Это был отважный проект, даже не проект – жест. Потратить явно немалые средства – заплатили находившимся на пике своего таланта сонграйтерам, чтобы они сочинили песни, которые потом никогда не исполняли (Кейв, Костелло, Скотт Уокер, одна вещь Уэйтса), плюс роялтиз за использование уже известных вещей, плюс первоклассные студийные музыканты (Эван Лурье54 тончайшим соло на бандонеоне превратил хрипучую уэйтсовскую «The Part You Through Away» в меланхоличное, замирающее танго, а в credits к композиции не без умысла записали покойного к тому времени Альфредо Педернеру, бандонеонного бога прошлого столетия). Плюс, конечно, Нил Хэннон и его The Divine Comedy, которая тогда была, наверное, в лучшем своем составе, включая Джоби Толбота. Именно The Divine Comedy с помощью Скотта Уокера (одарившего запись шедевром скуки и занудства под названием «Scope J») создали аранжировки и звучание альбома, которые действительно не с чем сравнить, разве что с платиново-иридиевым стандартом метра, что уже почти сто пятьдесят лет лежит где-то во Франции и почти никого не интересует. Нынче сверхточно меряют уже не тем бруском, а волной излучения криптона-86, что, конечно, богомерзко, но ничего не поделаешь.

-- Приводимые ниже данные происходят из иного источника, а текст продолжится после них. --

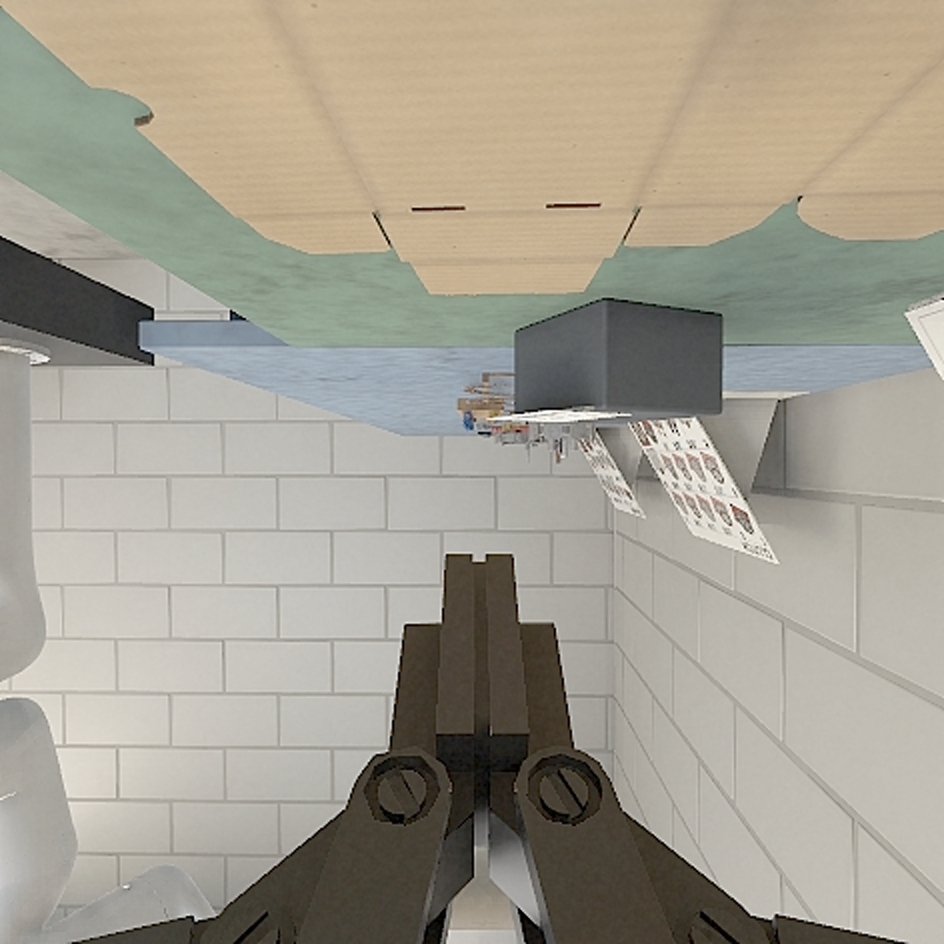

Есть ли здесь мораль? Наверное, о тщете лучших намерений сделать лучшие вещи, собрав для этого все лучшее из прошлого и использовав лучшие силы настоящего. Что-то в европейском искусстве и европейском мире как таковом кончилось с девяностыми; этот мир, смутно чувствуя смертельную свою слабину, решил зафиксировать себя в зените, на пике, в идеале. «Punishing Kiss» Уты Лемпер – одна из сконструированных точек этой фиксации, золотая фигурка, которую следовало передать следующим поколениям. Передать – передали, но те уже не знают, что делать с этой штукой. Она не прикольная.